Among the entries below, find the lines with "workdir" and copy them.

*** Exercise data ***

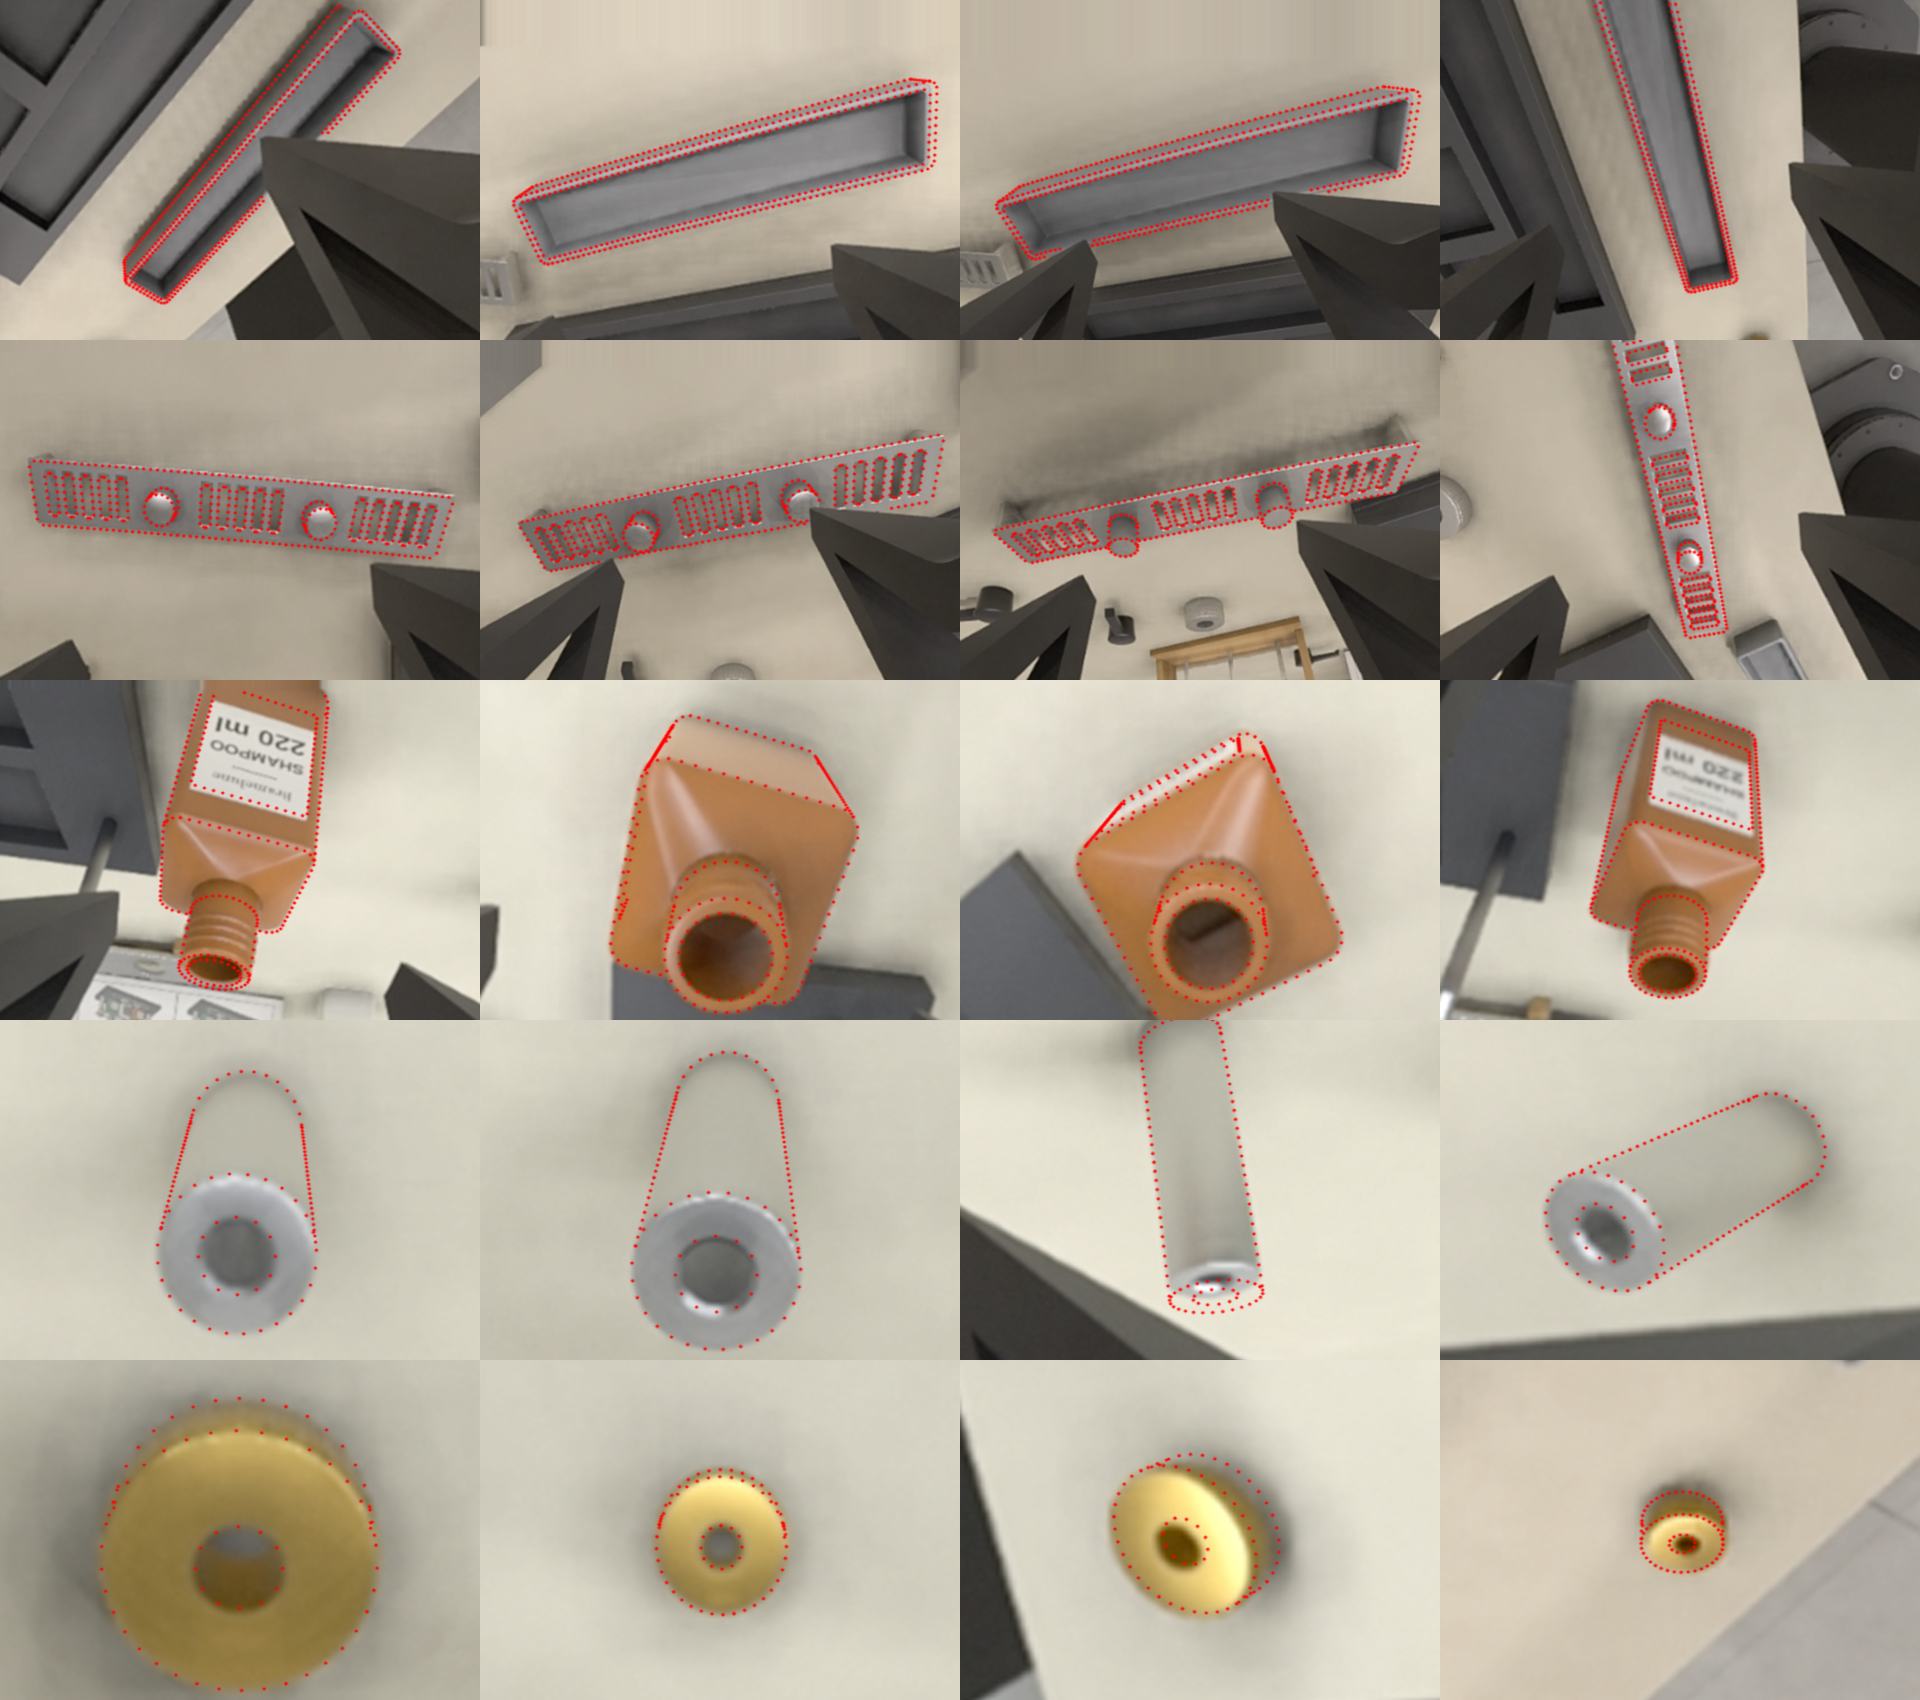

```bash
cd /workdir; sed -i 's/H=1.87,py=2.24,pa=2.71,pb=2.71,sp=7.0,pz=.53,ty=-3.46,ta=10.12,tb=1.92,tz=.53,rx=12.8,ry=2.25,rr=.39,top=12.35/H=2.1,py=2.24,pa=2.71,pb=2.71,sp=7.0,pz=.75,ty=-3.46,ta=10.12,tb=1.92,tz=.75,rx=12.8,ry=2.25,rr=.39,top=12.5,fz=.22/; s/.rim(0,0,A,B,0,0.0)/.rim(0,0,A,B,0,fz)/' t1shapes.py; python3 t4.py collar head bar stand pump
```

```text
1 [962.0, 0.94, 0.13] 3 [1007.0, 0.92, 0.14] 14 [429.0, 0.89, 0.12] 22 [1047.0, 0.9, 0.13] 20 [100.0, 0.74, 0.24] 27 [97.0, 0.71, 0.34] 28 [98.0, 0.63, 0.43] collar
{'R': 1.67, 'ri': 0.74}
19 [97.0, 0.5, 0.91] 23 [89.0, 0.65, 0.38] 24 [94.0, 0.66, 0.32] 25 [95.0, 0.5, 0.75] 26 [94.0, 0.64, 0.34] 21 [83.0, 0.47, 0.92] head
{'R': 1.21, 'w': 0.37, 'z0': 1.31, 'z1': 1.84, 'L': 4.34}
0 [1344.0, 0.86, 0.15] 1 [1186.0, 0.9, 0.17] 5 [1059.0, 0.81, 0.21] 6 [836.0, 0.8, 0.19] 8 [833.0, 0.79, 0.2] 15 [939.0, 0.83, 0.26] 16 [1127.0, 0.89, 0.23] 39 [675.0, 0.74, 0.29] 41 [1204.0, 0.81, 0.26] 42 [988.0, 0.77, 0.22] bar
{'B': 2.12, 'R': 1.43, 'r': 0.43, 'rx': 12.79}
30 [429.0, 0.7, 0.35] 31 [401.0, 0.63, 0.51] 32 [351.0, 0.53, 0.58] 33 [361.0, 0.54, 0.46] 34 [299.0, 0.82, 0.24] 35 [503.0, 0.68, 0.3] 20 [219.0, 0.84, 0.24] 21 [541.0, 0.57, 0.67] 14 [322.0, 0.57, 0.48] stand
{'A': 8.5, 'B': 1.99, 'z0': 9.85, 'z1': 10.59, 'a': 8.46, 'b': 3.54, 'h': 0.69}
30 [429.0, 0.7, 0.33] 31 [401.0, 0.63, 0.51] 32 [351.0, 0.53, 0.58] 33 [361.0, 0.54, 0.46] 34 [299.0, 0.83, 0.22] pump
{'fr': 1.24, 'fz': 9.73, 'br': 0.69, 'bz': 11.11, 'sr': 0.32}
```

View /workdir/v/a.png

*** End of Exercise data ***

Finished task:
cd /workdir; sed -i 's/H=1.87,py=2.24,pa=2.71,pb=2.71,sp=7.0,pz=.53,ty=-3.46,ta=10.12,tb=1.92,tz=.53,rx=12.8,ry=2.25,rr=.39,top=12.35/H=2.1,py=2.24,pa=2.71,pb=2.71,sp=7.0,pz=.75,ty=-3.46,ta=10.12,tb=1.92,tz=.75,rx=12.8,ry=2.25,rr=.39,top=12.5,fz=.22/; s/.rim(0,0,A,B,0,0.0)/.rim(0,0,A,B,0,fz)/' t1shapes.py; python3 t4.py collar head bar stand pump
View /workdir/v/a.png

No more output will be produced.